New COVID-19 cases are dropping in the U.S., and experts are attributing that at least partly to masks. But the virus is still killing nearly 1,000 Americans every day. Track the spread of the pandemic.

The CDC quietly changed its coronavirus testing guidelines this week to exclude people who don't have symptoms, even if they were recently exposed. Experts are calling the update "bizarre" and "potentially dangerous." The CDC also told retailers what to do about anti-mask shoppers.

What are you doing about school and work? That's a ubiquitous question as hundreds of thousands of parents across Washington face tough choices. The financial costs for many families — and the state's economy — are expected to be substantial. Meanwhile, a new analysis lays out which King County schools should reopen first, when the time comes.

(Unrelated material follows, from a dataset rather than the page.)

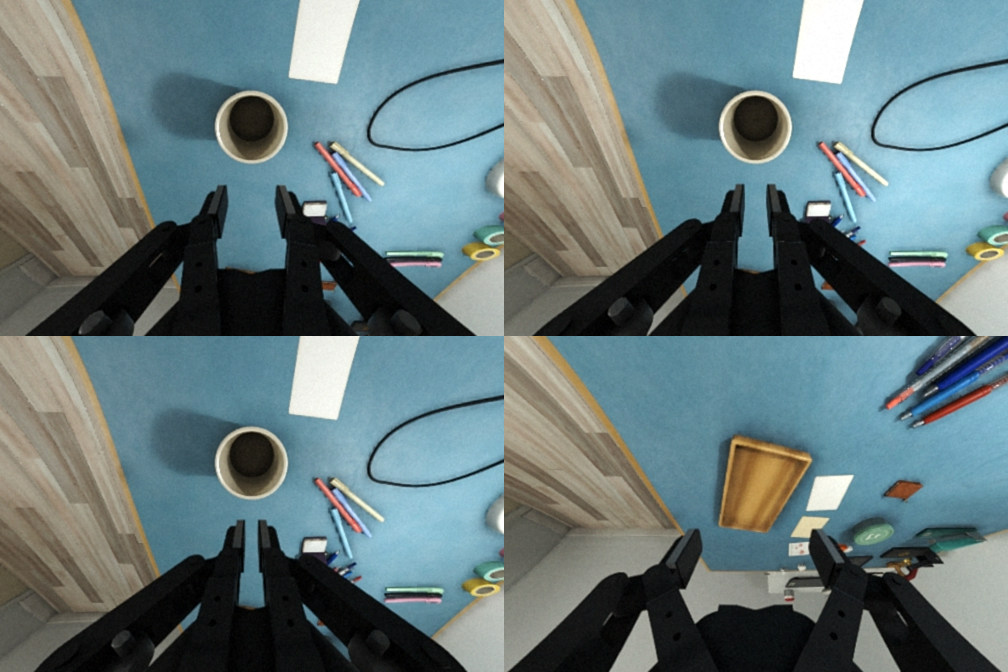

A spike in cases at a Seattle homeless shelter is raising worries about what will happen when the weather cools down. 

More than 500 infections have broken out on one college campus, but the University of Alabama in Tuscaloosa is staying open. It's among many universities dealing with alarming increases.

Legendary Jamaican sprinter Usain Bolt has tested positive.

"Superspreader event" is a giant understatement: A meeting at a Boston hotel may have ignited the spread of the virus to some 19,000 people, gene sleuths say.

A rural Oregon clinic is stepping onto the world stage with a COVID-19 vaccine trial led by the founder of a $10 million winery and château.

Don’t lick those fingers! One fast-food chain has suspended what it calls "the most inappropriate slogan for 2020."